Using git log --all --decorate --oneline --graph, I find that there are some such commits in the full graph, e.g., b96e3147:

* | | e7f06395 Update to current version of SPIFFS (#1949)
| | *   c8ac5cfb (tag: 2.1.0-master_20170521) Merge pull request #1980 from node mcu/dev
| | |\  
| |_|/  
|/| |   
* | |   787379f0 Merge branch 'master' into dev
|\ \ \  
| | |/  
| |/|   
| * | 22e1adc4 Small fix in docs (#1897)
| * |   b96e3147 (tag: 2.0.0-master_20170202) Merge pull request #1774 from node mcu/dev
| |\ \  
| * \ \   81ec3665 (tag: 1.5.4.1-master_20161201) Merge pull request #1653 from nodemcu/dev-for-drop
| |\ \ \  
| * | | | ecf9c644 Revert "Next 1.5.4.1 master drop (#1627)"

but b96e3147 itself has its own (annotated) tag, so that's what git describe should and does list:

$ git describe b96e3147
2.0.0-master_20170202

Ultimately the issue here is that there is not a simple "ancestor / descendant" relationship between any given pair of commits. Some commits do have such relationships. Others are merely siblings: they have some common ancestor. Still others may have no common ancestor, if you have a graph with multiple root commits.

In any case, git describe normally needs to work against the direction of the internal arrows: it must find a tagged commit such that the to-be-described commit is a descendant of that tag. It literally can't do that, so it transforms the problem into one that it can do: find some tagged commit, out of the set of all tagged commits, such that the tagged commit is an ancestor of the desired commit—then, count the number of hops it takes to move backwards from the desired commit to this tagged commit.

Answer 2

What is reachable has changed with Git 2.26 (Q1 2020) (v2.26.0-rc0 onwards): "git describe" in a repository with multiple root commits sometimes gave up looking for the best tag to describe a given commit with too early, which has been adjusted.

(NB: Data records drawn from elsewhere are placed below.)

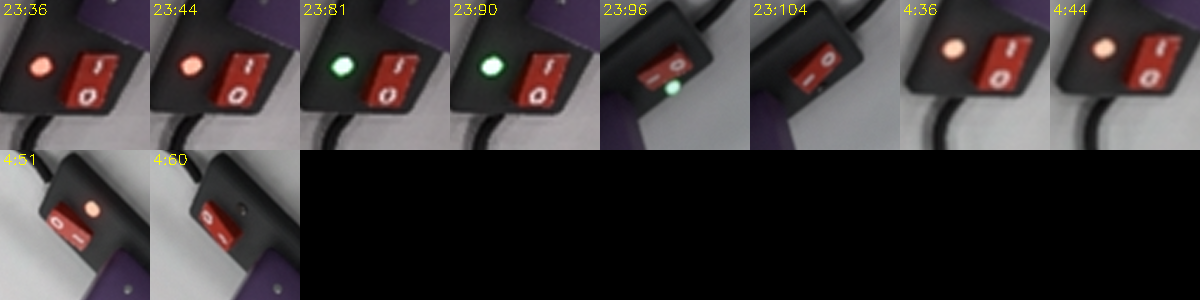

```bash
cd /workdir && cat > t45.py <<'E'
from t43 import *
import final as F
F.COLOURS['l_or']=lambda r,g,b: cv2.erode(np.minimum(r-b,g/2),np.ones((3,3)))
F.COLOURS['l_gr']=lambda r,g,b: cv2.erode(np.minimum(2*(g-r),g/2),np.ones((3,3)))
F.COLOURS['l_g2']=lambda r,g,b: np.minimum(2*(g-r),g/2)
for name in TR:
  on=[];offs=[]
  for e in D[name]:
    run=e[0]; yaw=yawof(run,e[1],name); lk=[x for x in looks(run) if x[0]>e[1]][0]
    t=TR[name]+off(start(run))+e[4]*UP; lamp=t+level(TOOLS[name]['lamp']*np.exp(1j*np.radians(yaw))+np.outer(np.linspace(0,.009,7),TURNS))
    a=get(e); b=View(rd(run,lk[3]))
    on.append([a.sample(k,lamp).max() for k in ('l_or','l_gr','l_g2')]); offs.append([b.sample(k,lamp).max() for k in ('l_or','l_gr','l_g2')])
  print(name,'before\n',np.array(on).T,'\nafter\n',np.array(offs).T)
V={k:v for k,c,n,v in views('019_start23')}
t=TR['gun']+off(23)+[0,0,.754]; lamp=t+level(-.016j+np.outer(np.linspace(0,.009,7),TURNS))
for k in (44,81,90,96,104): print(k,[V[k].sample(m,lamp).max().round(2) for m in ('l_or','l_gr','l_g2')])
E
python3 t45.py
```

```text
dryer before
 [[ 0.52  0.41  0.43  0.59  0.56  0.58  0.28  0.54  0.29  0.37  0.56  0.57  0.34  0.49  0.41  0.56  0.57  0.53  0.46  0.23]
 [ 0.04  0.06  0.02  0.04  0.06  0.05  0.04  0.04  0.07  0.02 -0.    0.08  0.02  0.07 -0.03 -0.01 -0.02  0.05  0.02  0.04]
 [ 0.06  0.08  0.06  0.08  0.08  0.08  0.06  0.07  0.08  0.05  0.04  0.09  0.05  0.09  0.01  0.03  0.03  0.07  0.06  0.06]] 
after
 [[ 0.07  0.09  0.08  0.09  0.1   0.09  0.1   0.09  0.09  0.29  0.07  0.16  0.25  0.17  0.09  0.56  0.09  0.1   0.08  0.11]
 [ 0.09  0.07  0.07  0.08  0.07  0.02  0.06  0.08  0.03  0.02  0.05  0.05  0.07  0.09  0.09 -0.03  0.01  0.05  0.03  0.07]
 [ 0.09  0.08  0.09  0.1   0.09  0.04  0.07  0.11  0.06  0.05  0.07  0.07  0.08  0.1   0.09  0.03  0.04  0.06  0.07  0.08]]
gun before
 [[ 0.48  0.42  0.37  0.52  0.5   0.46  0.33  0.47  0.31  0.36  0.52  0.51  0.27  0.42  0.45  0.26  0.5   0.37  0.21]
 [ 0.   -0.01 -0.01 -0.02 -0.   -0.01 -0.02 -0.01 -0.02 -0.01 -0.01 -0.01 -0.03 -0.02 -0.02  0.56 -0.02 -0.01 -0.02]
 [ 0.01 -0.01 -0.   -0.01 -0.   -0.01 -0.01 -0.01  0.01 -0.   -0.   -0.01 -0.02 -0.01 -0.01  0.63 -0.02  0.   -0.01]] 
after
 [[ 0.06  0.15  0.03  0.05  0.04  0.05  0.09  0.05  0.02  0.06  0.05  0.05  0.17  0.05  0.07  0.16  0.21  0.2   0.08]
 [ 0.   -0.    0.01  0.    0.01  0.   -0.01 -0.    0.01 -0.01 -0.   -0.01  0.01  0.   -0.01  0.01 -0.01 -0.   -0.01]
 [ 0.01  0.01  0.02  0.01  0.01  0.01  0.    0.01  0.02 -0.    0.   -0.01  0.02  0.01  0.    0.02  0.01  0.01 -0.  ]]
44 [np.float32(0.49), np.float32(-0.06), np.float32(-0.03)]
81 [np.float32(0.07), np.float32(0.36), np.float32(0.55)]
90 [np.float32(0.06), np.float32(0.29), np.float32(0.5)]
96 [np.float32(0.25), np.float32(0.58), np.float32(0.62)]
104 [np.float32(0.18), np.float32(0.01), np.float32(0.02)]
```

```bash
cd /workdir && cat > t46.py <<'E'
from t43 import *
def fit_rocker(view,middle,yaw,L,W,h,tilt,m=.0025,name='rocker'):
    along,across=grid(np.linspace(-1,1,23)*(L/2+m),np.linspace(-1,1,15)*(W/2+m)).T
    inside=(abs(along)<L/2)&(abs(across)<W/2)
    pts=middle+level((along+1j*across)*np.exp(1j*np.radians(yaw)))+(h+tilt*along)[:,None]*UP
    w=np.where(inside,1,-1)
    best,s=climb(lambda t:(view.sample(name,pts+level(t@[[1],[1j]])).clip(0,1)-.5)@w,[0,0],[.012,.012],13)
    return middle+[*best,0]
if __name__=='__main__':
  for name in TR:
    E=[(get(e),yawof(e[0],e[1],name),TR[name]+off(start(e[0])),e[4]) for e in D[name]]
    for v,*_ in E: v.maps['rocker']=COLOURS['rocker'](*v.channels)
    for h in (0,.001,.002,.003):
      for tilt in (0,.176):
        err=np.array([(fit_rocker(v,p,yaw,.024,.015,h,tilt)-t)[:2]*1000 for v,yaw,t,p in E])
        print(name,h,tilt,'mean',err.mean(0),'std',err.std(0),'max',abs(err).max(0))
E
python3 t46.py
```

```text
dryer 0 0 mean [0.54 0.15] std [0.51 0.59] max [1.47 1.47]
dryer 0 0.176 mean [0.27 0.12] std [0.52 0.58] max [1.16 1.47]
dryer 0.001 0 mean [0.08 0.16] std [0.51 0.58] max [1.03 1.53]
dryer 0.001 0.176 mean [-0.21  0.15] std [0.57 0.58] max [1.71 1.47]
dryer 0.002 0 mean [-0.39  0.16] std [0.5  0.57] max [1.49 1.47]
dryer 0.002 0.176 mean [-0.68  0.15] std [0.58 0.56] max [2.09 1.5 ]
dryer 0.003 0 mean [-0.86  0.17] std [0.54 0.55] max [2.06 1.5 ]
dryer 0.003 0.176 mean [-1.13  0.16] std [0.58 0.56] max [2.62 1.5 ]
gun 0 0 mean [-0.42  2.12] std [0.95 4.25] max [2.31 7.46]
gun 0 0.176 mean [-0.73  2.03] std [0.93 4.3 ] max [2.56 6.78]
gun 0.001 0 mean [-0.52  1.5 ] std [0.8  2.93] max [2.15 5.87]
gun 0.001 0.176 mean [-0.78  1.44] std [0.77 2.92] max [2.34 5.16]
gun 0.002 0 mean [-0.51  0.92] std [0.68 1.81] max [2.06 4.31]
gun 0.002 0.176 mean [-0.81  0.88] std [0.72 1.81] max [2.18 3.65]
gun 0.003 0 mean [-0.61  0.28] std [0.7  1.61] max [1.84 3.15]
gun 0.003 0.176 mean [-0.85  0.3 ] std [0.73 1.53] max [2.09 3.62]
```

describe: don't abort too early when searching tags

^{Signed-off-by: Benno Evers
Signed-off-by: Junio C Hamano}

When searching the commit graph for tag candidates, git-describe will stop as soon as there is only one active branch left and it already found an annotated tag as a candidate.

This works well as long as all branches eventually connect back to a common root, but if the tags are found across branches with no common ancestor

              B
              o----.
                    \
      o-----o---o----x
      A

it can happen that the search on one branch terminates prematurely because a tag was found on another, independent branch.
This scenario isn't quite as obscure as it sounds, since cloning with a limited depth often introduces many independent "dead ends" into the commit graph.

The help text of git-describe states pretty clearly that when describing a commit D, the number appended to the emitted tag X should correspond to the number of commits found by git log X..D.

Thus, this commit modifies the stopping condition to only abort the search when only one branch is left to search and all current best candidates are descendants from that branch.

For repositories with a single root, this condition is always true: When the search is reduced to a single active branch, the current commit must be an ancestor of all tag candidates.
This means that in the common case, this change will have no negative performance impact since the same number of commits as before will be traversed.